1805.

Vi por la ventana el diamante de Venus en el cielo que se irá para siempre, la enredadera nueva cuyas campánulas amarillas probablemente no veré florecer el sábado siguiente en la casa que, seguramente cerrará por la partida, siento los últimos fulgores de la vida que nunca más, por los siglos de los siglos volverá a repetirse. Sin embargo, ¿te resulta extraño que piense en ti a pocos pasos del final de los días? 

Me pregunto si el momento está sobre nosotros... 
Es tangible que la suerte de los tantos amores que los vientos un día se llevaron de mi corazón este echada y la última hora haya llegado; tengo justo frente a mis ojos el mar Caribe, azul y plata, en la inmensidad de su belleza diáfana, agitado como mi alma por las grandes tempestades que no han parado de sembrar dudas que atormentan a mi sufrido corazón; a mi espalda se levanta el macizo imponente de la Sierra Nevada de Santa Marta con sus antiguos picos coronados de nieve impoluta como nuestros ensueños de 1805, por los cuales pierde importancia si el tiempo ingrato y profundamente cruel me hace envejecer, obligándome a perder mis bríos porque al recordar la suavidad de tu piel vuelven a florecer con ansias mis sentidos. Por sobre mí, el cielo más bello de toda América, la más hermosa sinfonía de colores, el más grandioso derroche de luz.

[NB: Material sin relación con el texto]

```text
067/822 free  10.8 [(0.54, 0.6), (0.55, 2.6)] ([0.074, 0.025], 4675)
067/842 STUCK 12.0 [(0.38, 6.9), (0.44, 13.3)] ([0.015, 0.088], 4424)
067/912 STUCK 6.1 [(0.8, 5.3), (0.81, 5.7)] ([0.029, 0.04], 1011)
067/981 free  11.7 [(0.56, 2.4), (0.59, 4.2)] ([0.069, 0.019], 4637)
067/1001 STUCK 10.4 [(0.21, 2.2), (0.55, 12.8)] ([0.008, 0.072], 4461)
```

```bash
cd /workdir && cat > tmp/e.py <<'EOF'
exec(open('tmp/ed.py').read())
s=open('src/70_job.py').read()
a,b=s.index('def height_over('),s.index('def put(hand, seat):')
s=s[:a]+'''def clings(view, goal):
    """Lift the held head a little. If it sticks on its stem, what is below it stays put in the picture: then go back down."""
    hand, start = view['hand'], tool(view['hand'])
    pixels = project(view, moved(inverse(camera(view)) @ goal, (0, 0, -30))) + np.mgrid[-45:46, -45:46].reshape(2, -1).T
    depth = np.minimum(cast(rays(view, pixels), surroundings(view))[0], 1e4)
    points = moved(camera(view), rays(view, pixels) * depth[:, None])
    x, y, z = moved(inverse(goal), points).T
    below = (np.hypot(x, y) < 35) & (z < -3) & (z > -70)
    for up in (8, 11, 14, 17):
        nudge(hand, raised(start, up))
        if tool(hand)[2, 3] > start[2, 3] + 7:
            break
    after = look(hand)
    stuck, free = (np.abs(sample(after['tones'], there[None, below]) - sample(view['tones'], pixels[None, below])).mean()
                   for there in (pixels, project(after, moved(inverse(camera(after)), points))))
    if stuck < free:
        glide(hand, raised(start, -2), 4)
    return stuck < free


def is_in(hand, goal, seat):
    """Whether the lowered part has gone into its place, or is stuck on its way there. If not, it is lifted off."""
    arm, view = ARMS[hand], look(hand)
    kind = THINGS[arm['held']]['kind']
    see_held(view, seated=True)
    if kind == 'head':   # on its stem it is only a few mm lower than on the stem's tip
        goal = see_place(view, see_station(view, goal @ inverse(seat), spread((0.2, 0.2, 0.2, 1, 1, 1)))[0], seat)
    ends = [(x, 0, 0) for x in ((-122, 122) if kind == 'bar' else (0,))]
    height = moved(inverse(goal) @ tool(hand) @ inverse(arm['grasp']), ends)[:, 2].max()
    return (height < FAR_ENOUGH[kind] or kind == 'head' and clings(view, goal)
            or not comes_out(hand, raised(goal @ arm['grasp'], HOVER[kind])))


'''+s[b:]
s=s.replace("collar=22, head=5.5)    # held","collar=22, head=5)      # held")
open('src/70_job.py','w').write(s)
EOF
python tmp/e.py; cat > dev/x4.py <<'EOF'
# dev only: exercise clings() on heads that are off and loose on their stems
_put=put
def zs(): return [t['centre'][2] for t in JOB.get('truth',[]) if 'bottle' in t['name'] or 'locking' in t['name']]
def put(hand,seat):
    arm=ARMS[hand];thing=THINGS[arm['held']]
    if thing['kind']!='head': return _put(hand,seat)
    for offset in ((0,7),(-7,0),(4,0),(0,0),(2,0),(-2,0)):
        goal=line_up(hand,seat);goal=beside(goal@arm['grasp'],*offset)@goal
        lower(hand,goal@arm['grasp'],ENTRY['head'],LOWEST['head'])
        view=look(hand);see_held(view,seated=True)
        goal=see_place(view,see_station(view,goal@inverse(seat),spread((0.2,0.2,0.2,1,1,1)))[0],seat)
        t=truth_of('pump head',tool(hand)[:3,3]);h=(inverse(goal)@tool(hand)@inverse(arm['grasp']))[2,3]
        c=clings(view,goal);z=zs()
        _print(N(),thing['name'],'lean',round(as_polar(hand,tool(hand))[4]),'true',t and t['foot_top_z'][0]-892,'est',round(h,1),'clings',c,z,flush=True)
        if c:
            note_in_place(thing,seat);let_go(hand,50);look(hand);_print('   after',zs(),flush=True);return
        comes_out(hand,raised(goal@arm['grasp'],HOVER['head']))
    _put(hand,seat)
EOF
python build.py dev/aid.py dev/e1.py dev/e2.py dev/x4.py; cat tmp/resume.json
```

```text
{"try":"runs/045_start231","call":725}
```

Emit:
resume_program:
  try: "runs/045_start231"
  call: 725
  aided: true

Por esas memorias, ningún paisaje será suficiente en comparación a tu belleza, idílica encarnación de Afrodita, porque aún en la oscuridad que se adueña del silencio de las noches veraniegas sólo quedas tú como ilusión serafina señoreando el infinito, dominando la eternidad de los instantes de bohemia de los que nuestros cuerpos fueron testigos.